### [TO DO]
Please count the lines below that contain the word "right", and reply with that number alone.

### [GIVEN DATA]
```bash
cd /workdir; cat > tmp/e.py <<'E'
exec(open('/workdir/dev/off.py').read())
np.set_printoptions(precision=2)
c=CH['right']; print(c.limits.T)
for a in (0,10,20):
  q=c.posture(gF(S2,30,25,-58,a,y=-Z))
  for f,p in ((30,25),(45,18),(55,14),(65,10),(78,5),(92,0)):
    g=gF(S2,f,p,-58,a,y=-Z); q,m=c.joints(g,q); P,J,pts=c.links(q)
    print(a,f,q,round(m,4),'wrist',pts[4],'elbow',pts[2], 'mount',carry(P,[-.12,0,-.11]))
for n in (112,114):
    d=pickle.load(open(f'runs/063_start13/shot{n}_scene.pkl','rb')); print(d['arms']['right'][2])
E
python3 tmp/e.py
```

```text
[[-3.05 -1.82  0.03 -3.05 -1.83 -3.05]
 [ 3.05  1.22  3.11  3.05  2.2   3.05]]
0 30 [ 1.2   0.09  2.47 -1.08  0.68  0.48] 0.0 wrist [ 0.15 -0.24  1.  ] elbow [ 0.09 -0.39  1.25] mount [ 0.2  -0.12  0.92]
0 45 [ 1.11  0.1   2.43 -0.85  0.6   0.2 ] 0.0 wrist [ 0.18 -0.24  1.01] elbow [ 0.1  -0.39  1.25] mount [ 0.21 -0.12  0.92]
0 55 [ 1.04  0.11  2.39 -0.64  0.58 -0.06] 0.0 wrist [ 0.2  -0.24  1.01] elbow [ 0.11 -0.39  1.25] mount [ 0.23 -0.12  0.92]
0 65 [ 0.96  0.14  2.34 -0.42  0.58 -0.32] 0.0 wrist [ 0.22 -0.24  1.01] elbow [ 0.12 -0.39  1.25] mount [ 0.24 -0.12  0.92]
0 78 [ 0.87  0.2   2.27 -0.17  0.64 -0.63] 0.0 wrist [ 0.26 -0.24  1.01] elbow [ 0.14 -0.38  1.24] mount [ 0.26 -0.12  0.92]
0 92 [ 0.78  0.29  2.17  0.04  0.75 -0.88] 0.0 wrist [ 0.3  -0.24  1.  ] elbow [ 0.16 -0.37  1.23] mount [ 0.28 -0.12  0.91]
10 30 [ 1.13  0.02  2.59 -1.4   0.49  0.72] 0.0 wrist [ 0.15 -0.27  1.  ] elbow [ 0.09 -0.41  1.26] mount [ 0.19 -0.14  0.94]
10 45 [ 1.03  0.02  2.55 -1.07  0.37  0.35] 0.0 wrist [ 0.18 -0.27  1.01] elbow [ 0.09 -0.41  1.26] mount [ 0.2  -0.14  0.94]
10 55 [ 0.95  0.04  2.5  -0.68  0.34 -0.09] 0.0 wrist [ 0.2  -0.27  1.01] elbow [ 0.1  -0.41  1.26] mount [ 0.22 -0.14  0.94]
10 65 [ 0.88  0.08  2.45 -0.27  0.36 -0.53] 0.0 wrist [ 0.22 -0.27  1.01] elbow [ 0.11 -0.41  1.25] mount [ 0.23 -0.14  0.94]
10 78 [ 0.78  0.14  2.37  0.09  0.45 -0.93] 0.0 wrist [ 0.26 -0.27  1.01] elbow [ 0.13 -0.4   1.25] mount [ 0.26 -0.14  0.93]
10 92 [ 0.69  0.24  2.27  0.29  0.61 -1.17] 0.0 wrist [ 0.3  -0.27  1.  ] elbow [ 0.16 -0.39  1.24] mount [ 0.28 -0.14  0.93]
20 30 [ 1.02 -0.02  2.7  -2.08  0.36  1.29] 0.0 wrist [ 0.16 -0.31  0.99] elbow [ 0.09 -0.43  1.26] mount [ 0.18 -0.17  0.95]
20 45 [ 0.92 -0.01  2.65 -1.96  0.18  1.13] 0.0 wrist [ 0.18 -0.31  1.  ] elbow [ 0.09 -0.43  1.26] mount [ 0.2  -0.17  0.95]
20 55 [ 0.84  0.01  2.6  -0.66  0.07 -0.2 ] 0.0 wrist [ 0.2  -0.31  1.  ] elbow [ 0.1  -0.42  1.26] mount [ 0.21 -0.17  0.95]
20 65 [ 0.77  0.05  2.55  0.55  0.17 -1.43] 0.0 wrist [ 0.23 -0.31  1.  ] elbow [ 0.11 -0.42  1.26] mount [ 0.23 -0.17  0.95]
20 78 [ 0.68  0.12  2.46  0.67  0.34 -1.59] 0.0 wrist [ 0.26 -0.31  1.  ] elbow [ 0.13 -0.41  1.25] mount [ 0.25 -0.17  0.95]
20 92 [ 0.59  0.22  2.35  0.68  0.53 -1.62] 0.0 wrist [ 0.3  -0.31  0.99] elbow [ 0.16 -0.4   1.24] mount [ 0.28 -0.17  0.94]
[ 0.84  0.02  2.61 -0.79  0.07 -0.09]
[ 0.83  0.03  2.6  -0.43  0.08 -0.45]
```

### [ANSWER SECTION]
2